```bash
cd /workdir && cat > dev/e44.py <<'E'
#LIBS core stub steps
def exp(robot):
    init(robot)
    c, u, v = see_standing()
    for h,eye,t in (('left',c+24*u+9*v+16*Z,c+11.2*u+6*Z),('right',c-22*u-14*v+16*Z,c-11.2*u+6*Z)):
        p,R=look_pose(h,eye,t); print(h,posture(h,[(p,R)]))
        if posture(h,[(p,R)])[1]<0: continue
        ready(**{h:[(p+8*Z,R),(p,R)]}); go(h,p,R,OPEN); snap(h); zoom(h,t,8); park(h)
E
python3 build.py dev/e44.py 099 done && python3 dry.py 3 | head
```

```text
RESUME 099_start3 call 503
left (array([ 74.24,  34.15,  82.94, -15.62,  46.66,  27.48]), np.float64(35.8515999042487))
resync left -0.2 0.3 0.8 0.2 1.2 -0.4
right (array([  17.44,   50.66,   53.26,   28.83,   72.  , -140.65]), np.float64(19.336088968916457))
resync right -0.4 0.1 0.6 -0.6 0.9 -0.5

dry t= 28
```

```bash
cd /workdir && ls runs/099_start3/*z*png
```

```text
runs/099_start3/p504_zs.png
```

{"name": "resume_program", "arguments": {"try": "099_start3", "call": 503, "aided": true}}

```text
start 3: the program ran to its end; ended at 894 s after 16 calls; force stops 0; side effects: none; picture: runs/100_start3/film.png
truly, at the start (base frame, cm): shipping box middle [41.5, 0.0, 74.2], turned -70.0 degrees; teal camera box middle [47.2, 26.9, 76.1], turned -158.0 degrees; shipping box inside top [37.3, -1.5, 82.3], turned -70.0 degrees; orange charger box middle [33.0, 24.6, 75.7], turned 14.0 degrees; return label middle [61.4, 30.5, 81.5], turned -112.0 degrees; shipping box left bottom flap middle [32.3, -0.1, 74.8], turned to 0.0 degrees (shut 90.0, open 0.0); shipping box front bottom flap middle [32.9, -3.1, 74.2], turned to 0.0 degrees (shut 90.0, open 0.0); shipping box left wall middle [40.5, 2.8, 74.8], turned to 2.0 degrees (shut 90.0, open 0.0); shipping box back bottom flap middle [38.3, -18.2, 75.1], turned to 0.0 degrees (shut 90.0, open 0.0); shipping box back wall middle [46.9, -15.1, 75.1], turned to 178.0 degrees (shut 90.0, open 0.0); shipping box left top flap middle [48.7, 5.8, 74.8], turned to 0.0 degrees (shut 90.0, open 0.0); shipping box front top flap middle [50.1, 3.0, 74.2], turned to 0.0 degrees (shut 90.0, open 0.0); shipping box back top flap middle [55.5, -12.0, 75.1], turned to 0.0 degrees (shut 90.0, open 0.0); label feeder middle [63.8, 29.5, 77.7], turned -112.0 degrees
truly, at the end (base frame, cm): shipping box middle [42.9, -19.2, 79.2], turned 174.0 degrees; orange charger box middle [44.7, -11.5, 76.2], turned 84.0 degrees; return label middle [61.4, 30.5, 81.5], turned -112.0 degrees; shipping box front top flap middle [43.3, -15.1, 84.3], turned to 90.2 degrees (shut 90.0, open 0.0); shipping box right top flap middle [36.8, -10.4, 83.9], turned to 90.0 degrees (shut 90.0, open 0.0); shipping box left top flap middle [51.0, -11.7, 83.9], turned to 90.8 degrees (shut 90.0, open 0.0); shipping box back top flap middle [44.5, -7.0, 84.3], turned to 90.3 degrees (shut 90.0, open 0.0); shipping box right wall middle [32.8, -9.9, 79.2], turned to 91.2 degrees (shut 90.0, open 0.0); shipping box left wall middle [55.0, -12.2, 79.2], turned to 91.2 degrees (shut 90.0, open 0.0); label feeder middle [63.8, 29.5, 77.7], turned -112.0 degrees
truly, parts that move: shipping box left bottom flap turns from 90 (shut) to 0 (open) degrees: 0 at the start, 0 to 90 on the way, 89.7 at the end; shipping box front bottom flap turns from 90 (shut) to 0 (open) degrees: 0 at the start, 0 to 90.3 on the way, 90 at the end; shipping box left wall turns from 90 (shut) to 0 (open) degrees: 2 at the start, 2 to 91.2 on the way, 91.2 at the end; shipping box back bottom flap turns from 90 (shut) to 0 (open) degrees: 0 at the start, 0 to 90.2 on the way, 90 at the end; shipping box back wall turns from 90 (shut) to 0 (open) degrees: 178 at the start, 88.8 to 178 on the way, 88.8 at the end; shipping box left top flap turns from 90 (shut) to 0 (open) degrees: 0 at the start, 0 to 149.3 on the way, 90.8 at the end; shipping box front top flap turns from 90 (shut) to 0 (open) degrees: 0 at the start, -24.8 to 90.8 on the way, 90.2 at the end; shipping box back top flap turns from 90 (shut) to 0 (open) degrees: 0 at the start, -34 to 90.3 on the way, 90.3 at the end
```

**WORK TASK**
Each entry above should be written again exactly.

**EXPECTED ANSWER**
```bash
cd /workdir && cat > dev/e44.py <<'E'
#LIBS core stub steps
def exp(robot):
    init(robot)
    c, u, v = see_standing()
    for h,eye,t in (('left',c+24*u+9*v+16*Z,c+11.2*u+6*Z),('right',c-22*u-14*v+16*Z,c-11.2*u+6*Z)):
        p,R=look_pose(h,eye,t); print(h,posture(h,[(p,R)]))
        if posture(h,[(p,R)])[1]<0: continue
        ready(**{h:[(p+8*Z,R),(p,R)]}); go(h,p,R,OPEN); snap(h); zoom(h,t,8); park(h)
E
python3 build.py dev/e44.py 099 done && python3 dry.py 3 | head
```

```text
RESUME 099_start3 call 503
left (array([ 74.24,  34.15,  82.94, -15.62,  46.66,  27.48]), np.float64(35.8515999042487))
resync left -0.2 0.3 0.8 0.2 1.2 -0.4
right (array([  17.44,   50.66,   53.26,   28.83,   72.  , -140.65]), np.float64(19.336088968916457))
resync right -0.4 0.1 0.6 -0.6 0.9 -0.5

dry t= 28
```

```bash
cd /workdir && ls runs/099_start3/*z*png
```

```text
runs/099_start3/p504_zs.png
```

{"name": "resume_program", "arguments": {"try": "099_start3", "call": 503, "aided": true}}

```text
start 3: the program ran to its end; ended at 894 s after 16 calls; force stops 0; side effects: none; picture: runs/100_start3/film.png
truly, at the start (base frame, cm): shipping box middle [41.5, 0.0, 74.2], turned -70.0 degrees; teal camera box middle [47.2, 26.9, 76.1], turned -158.0 degrees; shipping box inside top [37.3, -1.5, 82.3], turned -70.0 degrees; orange charger box middle [33.0, 24.6, 75.7], turned 14.0 degrees; return label middle [61.4, 30.5, 81.5], turned -112.0 degrees; shipping box left bottom flap middle [32.3, -0.1, 74.8], turned to 0.0 degrees (shut 90.0, open 0.0); shipping box front bottom flap middle [32.9, -3.1, 74.2], turned to 0.0 degrees (shut 90.0, open 0.0); shipping box left wall middle [40.5, 2.8, 74.8], turned to 2.0 degrees (shut 90.0, open 0.0); shipping box back bottom flap middle [38.3, -18.2, 75.1], turned to 0.0 degrees (shut 90.0, open 0.0); shipping box back wall middle [46.9, -15.1, 75.1], turned to 178.0 degrees (shut 90.0, open 0.0); shipping box left top flap middle [48.7, 5.8, 74.8], turned to 0.0 degrees (shut 90.0, open 0.0); shipping box front top flap middle [50.1, 3.0, 74.2], turned to 0.0 degrees (shut 90.0, open 0.0); shipping box back top flap middle [55.5, -12.0, 75.1], turned to 0.0 degrees (shut 90.0, open 0.0); label feeder middle [63.8, 29.5, 77.7], turned -112.0 degrees
truly, at the end (base frame, cm): shipping box middle [42.9, -19.2, 79.2], turned 174.0 degrees; orange charger box middle [44.7, -11.5, 76.2], turned 84.0 degrees; return label middle [61.4, 30.5, 81.5], turned -112.0 degrees; shipping box front top flap middle [43.3, -15.1, 84.3], turned to 90.2 degrees (shut 90.0, open 0.0); shipping box right top flap middle [36.8, -10.4, 83.9], turned to 90.0 degrees (shut 90.0, open 0.0); shipping box left top flap middle [51.0, -11.7, 83.9], turned to 90.8 degrees (shut 90.0, open 0.0); shipping box back top flap middle [44.5, -7.0, 84.3], turned to 90.3 degrees (shut 90.0, open 0.0); shipping box right wall middle [32.8, -9.9, 79.2], turned to 91.2 degrees (shut 90.0, open 0.0); shipping box left wall middle [55.0, -12.2, 79.2], turned to 91.2 degrees (shut 90.0, open 0.0); label feeder middle [63.8, 29.5, 77.7], turned -112.0 degrees
truly, parts that move: shipping box left bottom flap turns from 90 (shut) to 0 (open) degrees: 0 at the start, 0 to 90 on the way, 89.7 at the end; shipping box front bottom flap turns from 90 (shut) to 0 (open) degrees: 0 at the start, 0 to 90.3 on the way, 90 at the end; shipping box left wall turns from 90 (shut) to 0 (open) degrees: 2 at the start, 2 to 91.2 on the way, 91.2 at the end; shipping box back bottom flap turns from 90 (shut) to 0 (open) degrees: 0 at the start, 0 to 90.2 on the way, 90 at the end; shipping box back wall turns from 90 (shut) to 0 (open) degrees: 178 at the start, 88.8 to 178 on the way, 88.8 at the end; shipping box left top flap turns from 90 (shut) to 0 (open) degrees: 0 at the start, 0 to 149.3 on the way, 90.8 at the end; shipping box front top flap turns from 90 (shut) to 0 (open) degrees: 0 at the start, -24.8 to 90.8 on the way, 90.2 at the end; shipping box back top flap turns from 90 (shut) to 0 (open) degrees: 0 at the start, -34 to 90.3 on the way, 90.3 at the end
```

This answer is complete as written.